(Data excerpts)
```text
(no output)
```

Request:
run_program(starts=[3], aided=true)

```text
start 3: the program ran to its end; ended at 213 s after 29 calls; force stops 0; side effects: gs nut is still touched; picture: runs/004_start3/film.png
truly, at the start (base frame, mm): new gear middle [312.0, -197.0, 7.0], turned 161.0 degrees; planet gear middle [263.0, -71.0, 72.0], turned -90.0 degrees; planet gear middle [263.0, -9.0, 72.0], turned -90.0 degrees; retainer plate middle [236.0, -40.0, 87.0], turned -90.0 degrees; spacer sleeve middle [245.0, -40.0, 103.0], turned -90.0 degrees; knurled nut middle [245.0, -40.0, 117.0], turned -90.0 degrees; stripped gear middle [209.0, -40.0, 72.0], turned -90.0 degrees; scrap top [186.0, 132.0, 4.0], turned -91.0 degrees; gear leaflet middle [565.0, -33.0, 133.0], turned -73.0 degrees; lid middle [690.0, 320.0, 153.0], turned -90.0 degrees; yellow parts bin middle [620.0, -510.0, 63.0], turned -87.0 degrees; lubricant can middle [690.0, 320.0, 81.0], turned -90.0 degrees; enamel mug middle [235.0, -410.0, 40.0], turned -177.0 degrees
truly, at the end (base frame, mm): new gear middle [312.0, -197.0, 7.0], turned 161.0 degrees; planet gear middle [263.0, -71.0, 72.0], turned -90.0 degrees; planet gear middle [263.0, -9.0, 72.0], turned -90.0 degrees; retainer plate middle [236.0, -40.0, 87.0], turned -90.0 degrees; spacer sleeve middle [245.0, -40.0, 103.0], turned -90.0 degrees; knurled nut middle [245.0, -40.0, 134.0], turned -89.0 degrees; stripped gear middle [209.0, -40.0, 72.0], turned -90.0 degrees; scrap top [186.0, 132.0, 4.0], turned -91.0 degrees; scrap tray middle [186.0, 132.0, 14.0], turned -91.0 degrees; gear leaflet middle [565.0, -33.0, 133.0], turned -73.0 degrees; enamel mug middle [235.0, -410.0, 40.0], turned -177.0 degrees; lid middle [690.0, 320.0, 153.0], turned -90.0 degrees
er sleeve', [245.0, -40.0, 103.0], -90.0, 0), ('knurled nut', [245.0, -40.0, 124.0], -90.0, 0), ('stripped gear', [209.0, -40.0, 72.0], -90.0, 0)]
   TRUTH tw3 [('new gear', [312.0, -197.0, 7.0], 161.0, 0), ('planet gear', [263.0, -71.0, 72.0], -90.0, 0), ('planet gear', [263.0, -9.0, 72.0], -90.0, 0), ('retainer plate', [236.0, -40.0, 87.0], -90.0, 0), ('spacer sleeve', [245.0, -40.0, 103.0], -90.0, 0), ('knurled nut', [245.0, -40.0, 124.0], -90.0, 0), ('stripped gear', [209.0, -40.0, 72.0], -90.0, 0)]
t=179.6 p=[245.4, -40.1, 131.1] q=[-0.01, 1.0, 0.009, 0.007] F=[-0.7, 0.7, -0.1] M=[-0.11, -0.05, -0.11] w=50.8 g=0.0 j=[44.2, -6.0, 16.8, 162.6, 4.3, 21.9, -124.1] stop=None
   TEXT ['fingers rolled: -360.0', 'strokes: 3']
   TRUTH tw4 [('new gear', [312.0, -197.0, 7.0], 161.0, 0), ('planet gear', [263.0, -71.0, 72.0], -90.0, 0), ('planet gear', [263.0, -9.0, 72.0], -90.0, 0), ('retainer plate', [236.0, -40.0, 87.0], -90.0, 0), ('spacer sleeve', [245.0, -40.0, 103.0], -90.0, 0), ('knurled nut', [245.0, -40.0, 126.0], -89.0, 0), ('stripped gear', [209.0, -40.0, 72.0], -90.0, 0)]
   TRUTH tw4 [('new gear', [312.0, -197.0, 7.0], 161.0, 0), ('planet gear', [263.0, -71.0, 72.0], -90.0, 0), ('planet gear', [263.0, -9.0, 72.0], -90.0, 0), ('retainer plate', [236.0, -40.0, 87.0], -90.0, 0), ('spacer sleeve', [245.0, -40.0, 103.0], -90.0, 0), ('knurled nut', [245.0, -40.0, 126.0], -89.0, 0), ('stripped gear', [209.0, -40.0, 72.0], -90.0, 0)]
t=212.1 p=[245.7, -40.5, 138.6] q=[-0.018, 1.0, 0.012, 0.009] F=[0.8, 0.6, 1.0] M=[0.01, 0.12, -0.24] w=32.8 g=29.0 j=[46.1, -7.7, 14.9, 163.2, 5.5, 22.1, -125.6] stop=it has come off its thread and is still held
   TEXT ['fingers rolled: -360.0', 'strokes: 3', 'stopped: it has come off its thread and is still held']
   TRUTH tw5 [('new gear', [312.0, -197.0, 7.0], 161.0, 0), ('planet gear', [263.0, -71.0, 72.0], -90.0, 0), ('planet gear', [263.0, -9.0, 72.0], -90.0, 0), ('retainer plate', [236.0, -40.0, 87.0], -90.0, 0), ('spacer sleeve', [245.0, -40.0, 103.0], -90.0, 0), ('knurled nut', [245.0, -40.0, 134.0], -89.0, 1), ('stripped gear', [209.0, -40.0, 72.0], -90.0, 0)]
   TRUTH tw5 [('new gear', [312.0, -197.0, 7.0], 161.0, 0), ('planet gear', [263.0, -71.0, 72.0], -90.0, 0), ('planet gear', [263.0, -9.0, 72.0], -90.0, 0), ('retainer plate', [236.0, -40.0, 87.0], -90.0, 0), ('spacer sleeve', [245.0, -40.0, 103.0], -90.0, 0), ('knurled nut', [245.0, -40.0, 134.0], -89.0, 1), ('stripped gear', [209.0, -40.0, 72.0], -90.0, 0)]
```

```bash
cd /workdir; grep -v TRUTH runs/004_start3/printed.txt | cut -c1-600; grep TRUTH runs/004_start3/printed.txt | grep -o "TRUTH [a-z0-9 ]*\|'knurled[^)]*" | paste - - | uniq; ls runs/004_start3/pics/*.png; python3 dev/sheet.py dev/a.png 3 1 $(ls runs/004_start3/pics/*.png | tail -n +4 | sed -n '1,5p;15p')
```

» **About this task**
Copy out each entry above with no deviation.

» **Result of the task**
```text
(no output)
```

Request:
run_program(starts=[3], aided=true)

```text
start 3: the program ran to its end; ended at 213 s after 29 calls; force stops 0; side effects: gs nut is still touched; picture: runs/004_start3/film.png
truly, at the start (base frame, mm): new gear middle [312.0, -197.0, 7.0], turned 161.0 degrees; planet gear middle [263.0, -71.0, 72.0], turned -90.0 degrees; planet gear middle [263.0, -9.0, 72.0], turned -90.0 degrees; retainer plate middle [236.0, -40.0, 87.0], turned -90.0 degrees; spacer sleeve middle [245.0, -40.0, 103.0], turned -90.0 degrees; knurled nut middle [245.0, -40.0, 117.0], turned -90.0 degrees; stripped gear middle [209.0, -40.0, 72.0], turned -90.0 degrees; scrap top [186.0, 132.0, 4.0], turned -91.0 degrees; gear leaflet middle [565.0, -33.0, 133.0], turned -73.0 degrees; lid middle [690.0, 320.0, 153.0], turned -90.0 degrees; yellow parts bin middle [620.0, -510.0, 63.0], turned -87.0 degrees; lubricant can middle [690.0, 320.0, 81.0], turned -90.0 degrees; enamel mug middle [235.0, -410.0, 40.0], turned -177.0 degrees
truly, at the end (base frame, mm): new gear middle [312.0, -197.0, 7.0], turned 161.0 degrees; planet gear middle [263.0, -71.0, 72.0], turned -90.0 degrees; planet gear middle [263.0, -9.0, 72.0], turned -90.0 degrees; retainer plate middle [236.0, -40.0, 87.0], turned -90.0 degrees; spacer sleeve middle [245.0, -40.0, 103.0], turned -90.0 degrees; knurled nut middle [245.0, -40.0, 134.0], turned -89.0 degrees; stripped gear middle [209.0, -40.0, 72.0], turned -90.0 degrees; scrap top [186.0, 132.0, 4.0], turned -91.0 degrees; scrap tray middle [186.0, 132.0, 14.0], turned -91.0 degrees; gear leaflet middle [565.0, -33.0, 133.0], turned -73.0 degrees; enamel mug middle [235.0, -410.0, 40.0], turned -177.0 degrees; lid middle [690.0, 320.0, 153.0], turned -90.0 degrees
er sleeve', [245.0, -40.0, 103.0], -90.0, 0), ('knurled nut', [245.0, -40.0, 124.0], -90.0, 0), ('stripped gear', [209.0, -40.0, 72.0], -90.0, 0)]
   TRUTH tw3 [('new gear', [312.0, -197.0, 7.0], 161.0, 0), ('planet gear', [263.0, -71.0, 72.0], -90.0, 0), ('planet gear', [263.0, -9.0, 72.0], -90.0, 0), ('retainer plate', [236.0, -40.0, 87.0], -90.0, 0), ('spacer sleeve', [245.0, -40.0, 103.0], -90.0, 0), ('knurled nut', [245.0, -40.0, 124.0], -90.0, 0), ('stripped gear', [209.0, -40.0, 72.0], -90.0, 0)]
t=179.6 p=[245.4, -40.1, 131.1] q=[-0.01, 1.0, 0.009, 0.007] F=[-0.7, 0.7, -0.1] M=[-0.11, -0.05, -0.11] w=50.8 g=0.0 j=[44.2, -6.0, 16.8, 162.6, 4.3, 21.9, -124.1] stop=None
   TEXT ['fingers rolled: -360.0', 'strokes: 3']
   TRUTH tw4 [('new gear', [312.0, -197.0, 7.0], 161.0, 0), ('planet gear', [263.0, -71.0, 72.0], -90.0, 0), ('planet gear', [263.0, -9.0, 72.0], -90.0, 0), ('retainer plate', [236.0, -40.0, 87.0], -90.0, 0), ('spacer sleeve', [245.0, -40.0, 103.0], -90.0, 0), ('knurled nut', [245.0, -40.0, 126.0], -89.0, 0), ('stripped gear', [209.0, -40.0, 72.0], -90.0, 0)]
   TRUTH tw4 [('new gear', [312.0, -197.0, 7.0], 161.0, 0), ('planet gear', [263.0, -71.0, 72.0], -90.0, 0), ('planet gear', [263.0, -9.0, 72.0], -90.0, 0), ('retainer plate', [236.0, -40.0, 87.0], -90.0, 0), ('spacer sleeve', [245.0, -40.0, 103.0], -90.0, 0), ('knurled nut', [245.0, -40.0, 126.0], -89.0, 0), ('stripped gear', [209.0, -40.0, 72.0], -90.0, 0)]
t=212.1 p=[245.7, -40.5, 138.6] q=[-0.018, 1.0, 0.012, 0.009] F=[0.8, 0.6, 1.0] M=[0.01, 0.12, -0.24] w=32.8 g=29.0 j=[46.1, -7.7, 14.9, 163.2, 5.5, 22.1, -125.6] stop=it has come off its thread and is still held
   TEXT ['fingers rolled: -360.0', 'strokes: 3', 'stopped: it has come off its thread and is still held']
   TRUTH tw5 [('new gear', [312.0, -197.0, 7.0], 161.0, 0), ('planet gear', [263.0, -71.0, 72.0], -90.0, 0), ('planet gear', [263.0, -9.0, 72.0], -90.0, 0), ('retainer plate', [236.0, -40.0, 87.0], -90.0, 0), ('spacer sleeve', [245.0, -40.0, 103.0], -90.0, 0), ('knurled nut', [245.0, -40.0, 134.0], -89.0, 1), ('stripped gear', [209.0, -40.0, 72.0], -90.0, 0)]
   TRUTH tw5 [('new gear', [312.0, -197.0, 7.0], 161.0, 0), ('planet gear', [263.0, -71.0, 72.0], -90.0, 0), ('planet gear', [263.0, -9.0, 72.0], -90.0, 0), ('retainer plate', [236.0, -40.0, 87.0], -90.0, 0), ('spacer sleeve', [245.0, -40.0, 103.0], -90.0, 0), ('knurled nut', [245.0, -40.0, 134.0], -89.0, 1), ('stripped gear', [209.0, -40.0, 72.0], -90.0, 0)]
```

```bash
cd /workdir; grep -v TRUTH runs/004_start3/printed.txt | cut -c1-600; grep TRUTH runs/004_start3/printed.txt | grep -o "TRUTH [a-z0-9 ]*\|'knurled[^)]*" | paste - - | uniq; ls runs/004_start3/pics/*.png; python3 dev/sheet.py dev/a.png 3 1 $(ls runs/004_start3/pics/*.png | tail -n +4 | sed -n '1,5p;15p')
```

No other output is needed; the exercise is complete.